Former President Barack Obama recently tweeted that the day of a school shooting was the worst day of his presidency. Well, it certainly shouldn’t have been a good day, but, seriously, what the filibuster? Was it a bad day because children were killed and he didn’t order their killing?
It’s bad enough having a drone murder program, but do we also have to go along with the pretense that it doesn’t exist, or the pretense that it’s been stopped? Until this week, the U.S. government was hiding this data for much of 2020 and 2021 on Afghanistan, Iraq, and Syria, leading some to imagine that drone strikes had stopped. Now that the data is available, we see a decrease but still massive bombings.
Drone wars are not what we’re told. Most missiles sent from drones have been part of wider wars, in places like Afghanistan. In other cases, numerous drone strikes have helped to create new wider wars, in places like Yemen. Most of the people targeted have neither been properly chosen (whatever that could mean) nor accidentally mistargeted, but rather not identified at all. See the Drone Papers: “During one five-month period of the operation, according to the documents, nearly 90 percent of the people killed in airstrikes were not the intended targets.” See Daniel Hale’s statement in court: “In some cases, as many as 9 out of 10 individuals killed are not identifible [sic].”
The slaughter has increased, rather than decreased or eliminated, anti-U.S. terrorism.
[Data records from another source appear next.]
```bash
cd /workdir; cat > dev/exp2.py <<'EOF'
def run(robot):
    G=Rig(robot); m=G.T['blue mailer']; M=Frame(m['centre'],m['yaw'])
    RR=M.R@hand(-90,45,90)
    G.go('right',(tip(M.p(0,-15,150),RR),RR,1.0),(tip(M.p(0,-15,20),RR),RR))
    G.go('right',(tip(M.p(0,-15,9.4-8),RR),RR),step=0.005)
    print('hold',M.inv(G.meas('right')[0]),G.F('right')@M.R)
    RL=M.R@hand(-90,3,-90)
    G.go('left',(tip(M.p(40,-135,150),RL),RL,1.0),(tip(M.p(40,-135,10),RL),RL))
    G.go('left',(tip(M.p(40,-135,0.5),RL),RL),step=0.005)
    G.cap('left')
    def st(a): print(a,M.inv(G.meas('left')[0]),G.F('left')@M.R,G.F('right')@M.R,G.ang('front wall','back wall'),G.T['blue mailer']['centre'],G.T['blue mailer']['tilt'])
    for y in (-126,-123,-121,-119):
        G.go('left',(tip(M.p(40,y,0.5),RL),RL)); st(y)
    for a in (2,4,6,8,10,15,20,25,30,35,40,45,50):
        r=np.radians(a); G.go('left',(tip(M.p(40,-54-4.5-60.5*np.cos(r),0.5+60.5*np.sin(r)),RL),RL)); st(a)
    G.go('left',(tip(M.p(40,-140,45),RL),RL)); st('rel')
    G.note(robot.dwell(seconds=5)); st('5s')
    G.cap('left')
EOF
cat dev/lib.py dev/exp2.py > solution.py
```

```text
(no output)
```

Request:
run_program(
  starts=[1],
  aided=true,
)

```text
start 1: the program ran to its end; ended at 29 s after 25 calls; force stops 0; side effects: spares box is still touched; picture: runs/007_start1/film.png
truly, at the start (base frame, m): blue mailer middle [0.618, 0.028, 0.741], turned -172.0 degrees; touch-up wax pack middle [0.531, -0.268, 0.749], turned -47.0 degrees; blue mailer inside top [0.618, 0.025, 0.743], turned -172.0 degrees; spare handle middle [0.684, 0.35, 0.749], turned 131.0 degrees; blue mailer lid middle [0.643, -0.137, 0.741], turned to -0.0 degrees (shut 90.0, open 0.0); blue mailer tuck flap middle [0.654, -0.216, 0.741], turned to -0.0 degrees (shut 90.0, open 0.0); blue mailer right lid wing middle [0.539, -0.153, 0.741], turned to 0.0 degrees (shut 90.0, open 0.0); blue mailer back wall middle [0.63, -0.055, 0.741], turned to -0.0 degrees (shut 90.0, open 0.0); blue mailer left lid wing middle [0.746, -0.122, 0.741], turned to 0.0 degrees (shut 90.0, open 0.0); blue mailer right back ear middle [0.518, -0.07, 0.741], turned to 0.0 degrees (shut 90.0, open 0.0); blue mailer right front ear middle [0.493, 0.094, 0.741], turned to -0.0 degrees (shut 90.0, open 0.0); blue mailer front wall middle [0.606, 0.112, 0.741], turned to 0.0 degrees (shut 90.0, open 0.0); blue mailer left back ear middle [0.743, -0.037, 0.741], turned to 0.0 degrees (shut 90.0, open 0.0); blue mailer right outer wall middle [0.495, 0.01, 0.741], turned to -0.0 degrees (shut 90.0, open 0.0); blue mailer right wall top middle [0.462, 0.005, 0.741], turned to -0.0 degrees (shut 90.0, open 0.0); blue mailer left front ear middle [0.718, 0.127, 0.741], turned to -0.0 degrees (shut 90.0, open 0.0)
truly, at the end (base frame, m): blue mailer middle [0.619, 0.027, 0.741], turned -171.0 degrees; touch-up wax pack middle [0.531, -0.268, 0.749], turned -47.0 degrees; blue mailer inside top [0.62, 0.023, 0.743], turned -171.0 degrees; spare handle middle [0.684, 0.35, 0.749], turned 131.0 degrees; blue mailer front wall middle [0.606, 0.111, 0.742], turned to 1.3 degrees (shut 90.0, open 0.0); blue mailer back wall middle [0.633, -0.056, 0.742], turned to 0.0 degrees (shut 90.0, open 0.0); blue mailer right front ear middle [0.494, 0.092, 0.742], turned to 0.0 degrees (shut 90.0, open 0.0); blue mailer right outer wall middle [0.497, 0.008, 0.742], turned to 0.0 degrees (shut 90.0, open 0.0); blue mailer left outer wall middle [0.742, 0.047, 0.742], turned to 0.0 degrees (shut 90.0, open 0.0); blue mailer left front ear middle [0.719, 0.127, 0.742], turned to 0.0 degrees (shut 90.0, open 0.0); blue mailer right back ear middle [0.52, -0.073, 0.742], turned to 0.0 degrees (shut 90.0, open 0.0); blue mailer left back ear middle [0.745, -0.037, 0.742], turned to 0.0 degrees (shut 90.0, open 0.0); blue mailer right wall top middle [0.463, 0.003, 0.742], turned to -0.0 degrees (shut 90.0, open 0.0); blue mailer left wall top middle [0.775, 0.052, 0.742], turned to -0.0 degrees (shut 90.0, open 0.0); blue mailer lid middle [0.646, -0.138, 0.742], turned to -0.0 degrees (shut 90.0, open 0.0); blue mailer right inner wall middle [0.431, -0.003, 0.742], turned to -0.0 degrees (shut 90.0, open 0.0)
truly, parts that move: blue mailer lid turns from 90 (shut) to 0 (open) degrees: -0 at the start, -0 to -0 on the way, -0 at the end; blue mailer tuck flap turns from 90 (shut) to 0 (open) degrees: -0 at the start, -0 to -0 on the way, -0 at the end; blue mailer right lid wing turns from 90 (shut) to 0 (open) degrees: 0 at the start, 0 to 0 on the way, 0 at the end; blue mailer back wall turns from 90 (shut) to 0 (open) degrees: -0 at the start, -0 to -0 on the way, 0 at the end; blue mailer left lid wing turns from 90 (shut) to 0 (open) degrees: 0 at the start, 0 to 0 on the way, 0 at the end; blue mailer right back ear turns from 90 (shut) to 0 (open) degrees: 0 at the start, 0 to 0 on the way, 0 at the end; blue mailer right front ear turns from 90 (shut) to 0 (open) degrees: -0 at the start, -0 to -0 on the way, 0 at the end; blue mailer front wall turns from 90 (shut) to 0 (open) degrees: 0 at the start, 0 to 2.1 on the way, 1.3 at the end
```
Numerous top U.S. officials, usually just after retiring, have said that killer drones are creating more enemies than they kill.
The New York Times‘s articles about a drone strike in Kabul in August (that killed 10 people including seven children while the world’s media were focused on Afghanistan, making it a big story) and then about a 2019 bombing in Syria were presented, as usual, as aberrations. Now the Pentagon is again exercising the privilege to “investigate” itself. The Ahmadi family members killed in Kabul are an example of what’s gone on for years, not an aberration.
Anyone who has paid attention to decades of reporting, including on counts of missiles and bodies, should know that such coverage was misleading. See Brown University, Airwars, this analysis by Nicolas Davies, and this new article by Norman Solomon. In fact, the Times followed up with a report on the pattern in Syria, and then with a broader report on the U.S. military’s practice of understating the number of people it has killed.
While many missiles are not sent from drones, many are, and the existence of the drones makes reckless killing easier to market to the U.S. public. Myths generated with Hollywood’s help suggest that drones are crime-prevention, rather than crime-commission, devices. Fantasies about identifying targets, having no possible way to arrest them, and knowing that they are going to commit mass-murder within minutes if not blown to bits are openly admitted to be fantasies by their creators.
Some in the U.S. military would like to begin using drones that launch missiles without any human involvement, but in both moral and propaganda terms we’re already there: the orders to fire are mindlessly obeyed (here’s a video of former drone “pilot” Brandon Bryant recounting having killed a child), and when the military is compelled to “investigate” itself, as with the strike on Kabul, it concludes that no human being is to blame. The Pentagon made false claims about the Kabul strike — even calling it “righteous” — until after the New York Times report, then “investigated” itself and found everyone involved blameless. We’re so far removed from transparent self-governance, that the possibility of making the drone videos public and allowing us to do our own “investigations” of them isn’t even raised.
Thus far, 113,000 people have signed this petition:
“We, the undersigned organizations and individuals, urge
- the United Nations Secretary General to investigate the concerns of Navi Pillay, the U.N.’s top human rights official, that drone attacks violate international law — and to ultimately pursue sanctions against nations using, possessing, or manufacturing weaponized drones;
- the Prosecutor of the International Criminal Court to investigate grounds for the criminal prosecution of those responsible for drone attacks;
- the U.S. Secretary of State, and the ambassadors to the United States from the nations of the world, to support a treaty forbidding the possession or use of weaponized drones;
- President Joe Biden to abandon the use of weaponized drones, and to abandon the ‘kill list’ program regardless of the technology employed;
- the Majority and Minority Leaders of the U.S. House and Senate, to ban the use or sale of weaponized drones;
- the governments of each of our nations around the world, to ban the use or sale of weaponized drones.”